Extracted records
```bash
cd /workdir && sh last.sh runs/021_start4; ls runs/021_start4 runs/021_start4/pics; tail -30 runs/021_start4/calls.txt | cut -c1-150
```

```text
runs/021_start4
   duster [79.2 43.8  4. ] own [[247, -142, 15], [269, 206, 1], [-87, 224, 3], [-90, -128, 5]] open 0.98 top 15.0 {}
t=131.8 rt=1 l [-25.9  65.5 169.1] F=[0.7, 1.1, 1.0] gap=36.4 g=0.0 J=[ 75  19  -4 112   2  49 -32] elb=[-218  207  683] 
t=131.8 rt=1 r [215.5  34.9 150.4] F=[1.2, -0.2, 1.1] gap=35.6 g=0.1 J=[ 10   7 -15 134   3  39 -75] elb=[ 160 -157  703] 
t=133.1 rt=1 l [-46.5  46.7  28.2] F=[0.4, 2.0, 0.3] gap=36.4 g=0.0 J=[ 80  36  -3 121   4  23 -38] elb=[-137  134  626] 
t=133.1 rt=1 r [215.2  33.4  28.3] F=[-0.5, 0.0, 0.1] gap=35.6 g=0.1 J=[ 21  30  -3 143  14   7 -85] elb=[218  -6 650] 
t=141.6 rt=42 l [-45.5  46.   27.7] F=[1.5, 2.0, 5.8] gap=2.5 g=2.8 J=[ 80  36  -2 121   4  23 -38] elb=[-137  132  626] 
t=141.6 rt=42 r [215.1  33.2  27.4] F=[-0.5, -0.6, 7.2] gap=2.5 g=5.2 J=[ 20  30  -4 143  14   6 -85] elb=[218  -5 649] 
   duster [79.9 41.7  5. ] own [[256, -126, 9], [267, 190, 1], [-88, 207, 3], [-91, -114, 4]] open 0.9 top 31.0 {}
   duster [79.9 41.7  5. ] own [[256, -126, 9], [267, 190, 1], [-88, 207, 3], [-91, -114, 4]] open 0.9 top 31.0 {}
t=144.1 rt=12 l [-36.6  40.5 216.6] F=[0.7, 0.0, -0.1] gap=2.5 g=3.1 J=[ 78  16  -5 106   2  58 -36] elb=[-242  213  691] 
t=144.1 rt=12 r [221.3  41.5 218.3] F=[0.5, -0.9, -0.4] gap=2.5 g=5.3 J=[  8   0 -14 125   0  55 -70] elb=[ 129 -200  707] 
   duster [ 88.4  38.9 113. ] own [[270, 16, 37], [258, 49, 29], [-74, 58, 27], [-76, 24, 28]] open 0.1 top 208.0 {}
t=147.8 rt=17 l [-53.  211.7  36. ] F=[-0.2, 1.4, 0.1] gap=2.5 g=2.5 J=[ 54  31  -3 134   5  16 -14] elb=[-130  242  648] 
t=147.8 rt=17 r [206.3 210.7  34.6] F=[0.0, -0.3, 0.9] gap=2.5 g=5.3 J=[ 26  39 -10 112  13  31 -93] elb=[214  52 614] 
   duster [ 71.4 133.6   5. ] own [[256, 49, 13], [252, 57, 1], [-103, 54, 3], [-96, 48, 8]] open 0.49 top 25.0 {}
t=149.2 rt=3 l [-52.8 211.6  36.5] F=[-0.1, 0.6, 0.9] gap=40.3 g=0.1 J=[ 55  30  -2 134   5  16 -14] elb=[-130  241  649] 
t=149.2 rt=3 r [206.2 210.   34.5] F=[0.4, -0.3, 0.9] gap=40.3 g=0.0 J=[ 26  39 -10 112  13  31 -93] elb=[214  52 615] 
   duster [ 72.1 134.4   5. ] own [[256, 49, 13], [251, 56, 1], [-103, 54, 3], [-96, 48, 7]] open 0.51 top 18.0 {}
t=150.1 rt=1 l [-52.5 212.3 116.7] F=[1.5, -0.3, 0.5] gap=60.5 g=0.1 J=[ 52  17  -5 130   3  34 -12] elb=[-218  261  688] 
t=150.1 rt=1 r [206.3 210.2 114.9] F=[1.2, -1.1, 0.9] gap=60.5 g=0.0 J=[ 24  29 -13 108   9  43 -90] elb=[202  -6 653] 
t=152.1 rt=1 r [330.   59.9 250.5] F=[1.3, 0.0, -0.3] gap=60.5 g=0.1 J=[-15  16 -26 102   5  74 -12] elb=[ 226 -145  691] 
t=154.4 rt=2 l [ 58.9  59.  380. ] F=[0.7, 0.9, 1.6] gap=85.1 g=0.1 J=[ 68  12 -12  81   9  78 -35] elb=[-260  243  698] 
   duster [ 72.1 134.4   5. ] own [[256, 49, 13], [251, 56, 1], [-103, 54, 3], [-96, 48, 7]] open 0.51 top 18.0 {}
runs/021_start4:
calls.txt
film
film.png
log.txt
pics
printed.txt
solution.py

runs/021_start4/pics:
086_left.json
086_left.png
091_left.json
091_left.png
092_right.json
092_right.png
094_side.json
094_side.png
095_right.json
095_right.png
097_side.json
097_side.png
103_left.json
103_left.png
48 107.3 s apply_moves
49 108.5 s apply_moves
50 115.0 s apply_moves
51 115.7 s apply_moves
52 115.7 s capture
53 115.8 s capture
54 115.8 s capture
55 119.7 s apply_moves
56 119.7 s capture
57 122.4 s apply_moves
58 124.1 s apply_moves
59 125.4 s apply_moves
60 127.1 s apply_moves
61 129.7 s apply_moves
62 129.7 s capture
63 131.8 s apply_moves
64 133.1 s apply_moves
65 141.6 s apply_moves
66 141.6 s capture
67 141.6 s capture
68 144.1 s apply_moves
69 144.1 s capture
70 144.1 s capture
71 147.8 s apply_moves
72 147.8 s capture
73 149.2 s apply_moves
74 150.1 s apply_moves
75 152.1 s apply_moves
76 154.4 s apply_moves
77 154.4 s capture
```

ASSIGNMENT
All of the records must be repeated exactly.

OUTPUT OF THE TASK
```bash
cd /workdir && sh last.sh runs/021_start4; ls runs/021_start4 runs/021_start4/pics; tail -30 runs/021_start4/calls.txt | cut -c1-150
```

```text
runs/021_start4
   duster [79.2 43.8  4. ] own [[247, -142, 15], [269, 206, 1], [-87, 224, 3], [-90, -128, 5]] open 0.98 top 15.0 {}
t=131.8 rt=1 l [-25.9  65.5 169.1] F=[0.7, 1.1, 1.0] gap=36.4 g=0.0 J=[ 75  19  -4 112   2  49 -32] elb=[-218  207  683] 
t=131.8 rt=1 r [215.5  34.9 150.4] F=[1.2, -0.2, 1.1] gap=35.6 g=0.1 J=[ 10   7 -15 134   3  39 -75] elb=[ 160 -157  703] 
t=133.1 rt=1 l [-46.5  46.7  28.2] F=[0.4, 2.0, 0.3] gap=36.4 g=0.0 J=[ 80  36  -3 121   4  23 -38] elb=[-137  134  626] 
t=133.1 rt=1 r [215.2  33.4  28.3] F=[-0.5, 0.0, 0.1] gap=35.6 g=0.1 J=[ 21  30  -3 143  14   7 -85] elb=[218  -6 650] 
t=141.6 rt=42 l [-45.5  46.   27.7] F=[1.5, 2.0, 5.8] gap=2.5 g=2.8 J=[ 80  36  -2 121   4  23 -38] elb=[-137  132  626] 
t=141.6 rt=42 r [215.1  33.2  27.4] F=[-0.5, -0.6, 7.2] gap=2.5 g=5.2 J=[ 20  30  -4 143  14   6 -85] elb=[218  -5 649] 
   duster [79.9 41.7  5. ] own [[256, -126, 9], [267, 190, 1], [-88, 207, 3], [-91, -114, 4]] open 0.9 top 31.0 {}
   duster [79.9 41.7  5. ] own [[256, -126, 9], [267, 190, 1], [-88, 207, 3], [-91, -114, 4]] open 0.9 top 31.0 {}
t=144.1 rt=12 l [-36.6  40.5 216.6] F=[0.7, 0.0, -0.1] gap=2.5 g=3.1 J=[ 78  16  -5 106   2  58 -36] elb=[-242  213  691] 
t=144.1 rt=12 r [221.3  41.5 218.3] F=[0.5, -0.9, -0.4] gap=2.5 g=5.3 J=[  8   0 -14 125   0  55 -70] elb=[ 129 -200  707] 
   duster [ 88.4  38.9 113. ] own [[270, 16, 37], [258, 49, 29], [-74, 58, 27], [-76, 24, 28]] open 0.1 top 208.0 {}
t=147.8 rt=17 l [-53.  211.7  36. ] F=[-0.2, 1.4, 0.1] gap=2.5 g=2.5 J=[ 54  31  -3 134   5  16 -14] elb=[-130  242  648] 
t=147.8 rt=17 r [206.3 210.7  34.6] F=[0.0, -0.3, 0.9] gap=2.5 g=5.3 J=[ 26  39 -10 112  13  31 -93] elb=[214  52 614] 
   duster [ 71.4 133.6   5. ] own [[256, 49, 13], [252, 57, 1], [-103, 54, 3], [-96, 48, 8]] open 0.49 top 25.0 {}
t=149.2 rt=3 l [-52.8 211.6  36.5] F=[-0.1, 0.6, 0.9] gap=40.3 g=0.1 J=[ 55  30  -2 134   5  16 -14] elb=[-130  241  649] 
t=149.2 rt=3 r [206.2 210.   34.5] F=[0.4, -0.3, 0.9] gap=40.3 g=0.0 J=[ 26  39 -10 112  13  31 -93] elb=[214  52 615] 
   duster [ 72.1 134.4   5. ] own [[256, 49, 13], [251, 56, 1], [-103, 54, 3], [-96, 48, 7]] open 0.51 top 18.0 {}
t=150.1 rt=1 l [-52.5 212.3 116.7] F=[1.5, -0.3, 0.5] gap=60.5 g=0.1 J=[ 52  17  -5 130   3  34 -12] elb=[-218  261  688] 
t=150.1 rt=1 r [206.3 210.2 114.9] F=[1.2, -1.1, 0.9] gap=60.5 g=0.0 J=[ 24  29 -13 108   9  43 -90] elb=[202  -6 653] 
t=152.1 rt=1 r [330.   59.9 250.5] F=[1.3, 0.0, -0.3] gap=60.5 g=0.1 J=[-15  16 -26 102   5  74 -12] elb=[ 226 -145  691] 
t=154.4 rt=2 l [ 58.9  59.  380. ] F=[0.7, 0.9, 1.6] gap=85.1 g=0.1 J=[ 68  12 -12  81   9  78 -35] elb=[-260  243  698] 
   duster [ 72.1 134.4   5. ] own [[256, 49, 13], [251, 56, 1], [-103, 54, 3], [-96, 48, 7]] open 0.51 top 18.0 {}
runs/021_start4:
calls.txt
film
film.png
log.txt
pics
printed.txt
solution.py

runs/021_start4/pics:
086_left.json
086_left.png
091_left.json
091_left.png
092_right.json
092_right.png
094_side.json
094_side.png
095_right.json
095_right.png
097_side.json
097_side.png
103_left.json
103_left.png
48 107.3 s apply_moves
49 108.5 s apply_moves
50 115.0 s apply_moves
51 115.7 s apply_moves
52 115.7 s capture
53 115.8 s capture
54 115.8 s capture
55 119.7 s apply_moves
56 119.7 s capture
57 122.4 s apply_moves
58 124.1 s apply_moves
59 125.4 s apply_moves
60 127.1 s apply_moves
61 129.7 s apply_moves
62 129.7 s capture
63 131.8 s apply_moves
64 133.1 s apply_moves
65 141.6 s apply_moves
66 141.6 s capture
67 141.6 s capture
68 144.1 s apply_moves
69 144.1 s capture
70 144.1 s capture
71 147.8 s apply_moves
72 147.8 s capture
73 149.2 s apply_moves
74 150.1 s apply_moves
75 152.1 s apply_moves
76 154.4 s apply_moves
77 154.4 s capture
```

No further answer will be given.